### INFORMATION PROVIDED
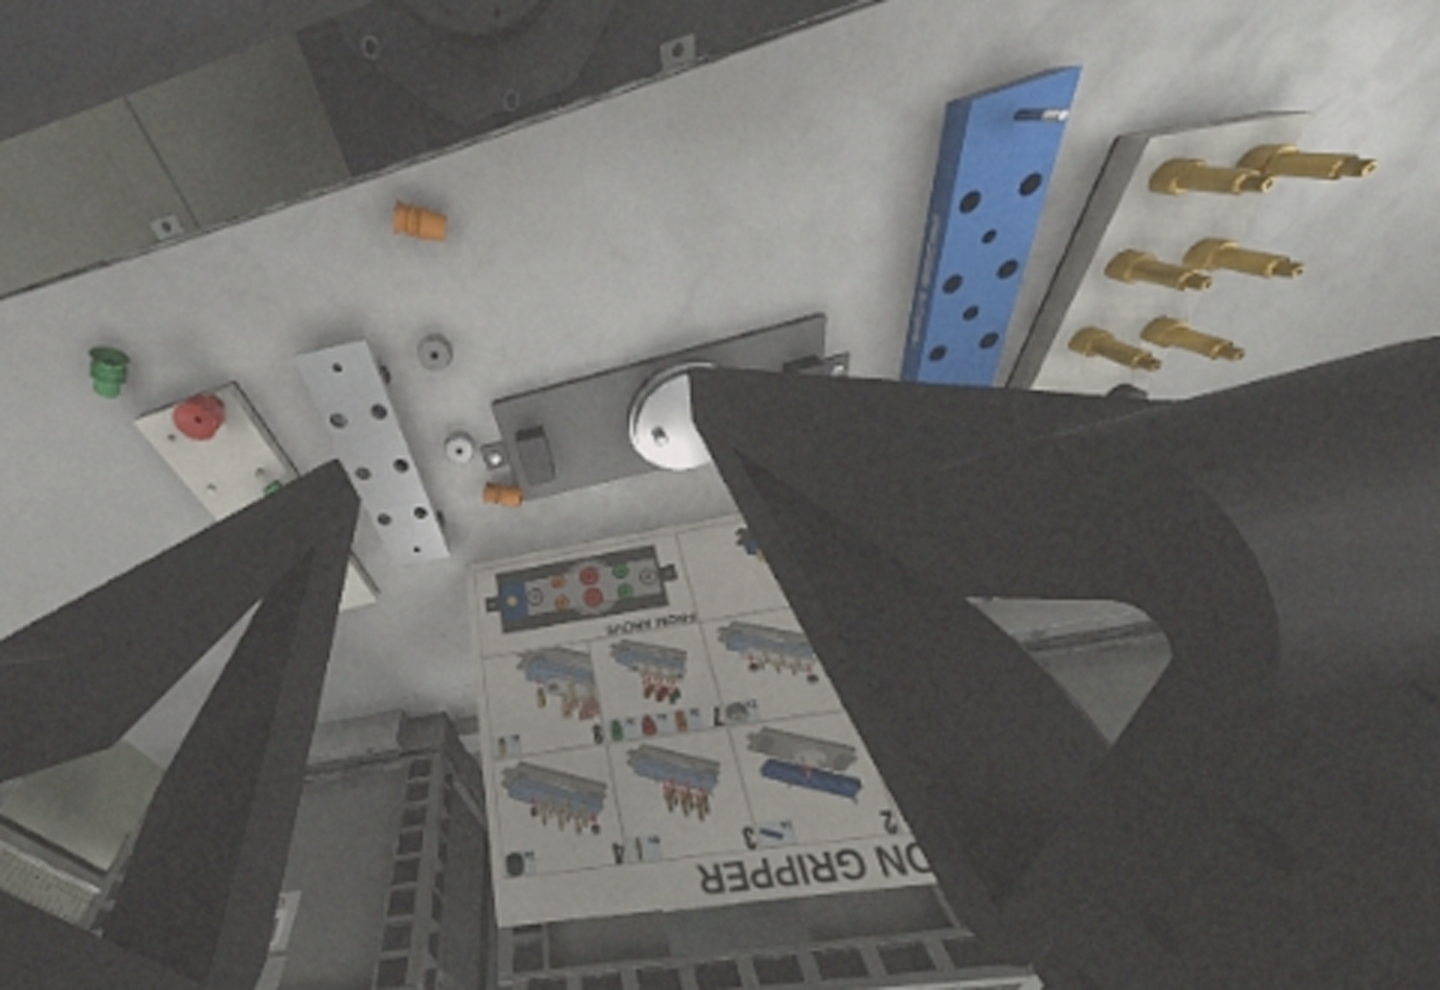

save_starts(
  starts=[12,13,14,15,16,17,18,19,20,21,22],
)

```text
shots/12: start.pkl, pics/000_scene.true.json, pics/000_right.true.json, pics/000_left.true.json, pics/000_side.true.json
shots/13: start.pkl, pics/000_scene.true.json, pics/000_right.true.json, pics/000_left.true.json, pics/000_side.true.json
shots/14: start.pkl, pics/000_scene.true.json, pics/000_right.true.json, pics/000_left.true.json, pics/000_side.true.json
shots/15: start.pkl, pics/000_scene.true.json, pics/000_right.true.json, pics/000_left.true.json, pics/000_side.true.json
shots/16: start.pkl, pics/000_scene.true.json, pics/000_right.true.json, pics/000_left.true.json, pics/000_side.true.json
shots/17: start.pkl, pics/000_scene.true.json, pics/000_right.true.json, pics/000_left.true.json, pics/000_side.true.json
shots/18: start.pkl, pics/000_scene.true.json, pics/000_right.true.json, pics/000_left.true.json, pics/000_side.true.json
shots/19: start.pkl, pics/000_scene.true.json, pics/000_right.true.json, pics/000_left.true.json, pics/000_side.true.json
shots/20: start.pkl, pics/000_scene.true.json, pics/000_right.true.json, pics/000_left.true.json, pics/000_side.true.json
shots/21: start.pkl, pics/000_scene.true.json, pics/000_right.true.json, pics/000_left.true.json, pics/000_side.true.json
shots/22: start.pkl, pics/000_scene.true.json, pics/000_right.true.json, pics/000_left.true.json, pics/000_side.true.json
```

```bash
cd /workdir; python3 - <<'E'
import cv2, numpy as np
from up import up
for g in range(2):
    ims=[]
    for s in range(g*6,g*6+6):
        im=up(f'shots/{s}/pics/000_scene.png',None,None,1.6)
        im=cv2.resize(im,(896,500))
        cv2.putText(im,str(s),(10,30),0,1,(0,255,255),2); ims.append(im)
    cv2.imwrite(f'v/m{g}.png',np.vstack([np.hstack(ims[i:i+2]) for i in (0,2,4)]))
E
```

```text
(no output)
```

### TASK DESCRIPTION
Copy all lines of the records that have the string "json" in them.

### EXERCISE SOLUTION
shots/12: start.pkl, pics/000_scene.true.json, pics/000_right.true.json, pics/000_left.true.json, pics/000_side.true.json
shots/13: start.pkl, pics/000_scene.true.json, pics/000_right.true.json, pics/000_left.true.json, pics/000_side.true.json
shots/14: start.pkl, pics/000_scene.true.json, pics/000_right.true.json, pics/000_left.true.json, pics/000_side.true.json
shots/15: start.pkl, pics/000_scene.true.json, pics/000_right.true.json, pics/000_left.true.json, pics/000_side.true.json
shots/16: start.pkl, pics/000_scene.true.json, pics/000_right.true.json, pics/000_left.true.json, pics/000_side.true.json
shots/17: start.pkl, pics/000_scene.true.json, pics/000_right.true.json, pics/000_left.true.json, pics/000_side.true.json
shots/18: start.pkl, pics/000_scene.true.json, pics/000_right.true.json, pics/000_left.true.json, pics/000_side.true.json
shots/19: start.pkl, pics/000_scene.true.json, pics/000_right.true.json, pics/000_left.true.json, pics/000_side.true.json
shots/20: start.pkl, pics/000_scene.true.json, pics/000_right.true.json, pics/000_left.true.json, pics/000_side.true.json
shots/21: start.pkl, pics/000_scene.true.json, pics/000_right.true.json, pics/000_left.true.json, pics/000_side.true.json
shots/22: start.pkl, pics/000_scene.true.json, pics/000_right.true.json, pics/000_left.true.json, pics/000_side.true.json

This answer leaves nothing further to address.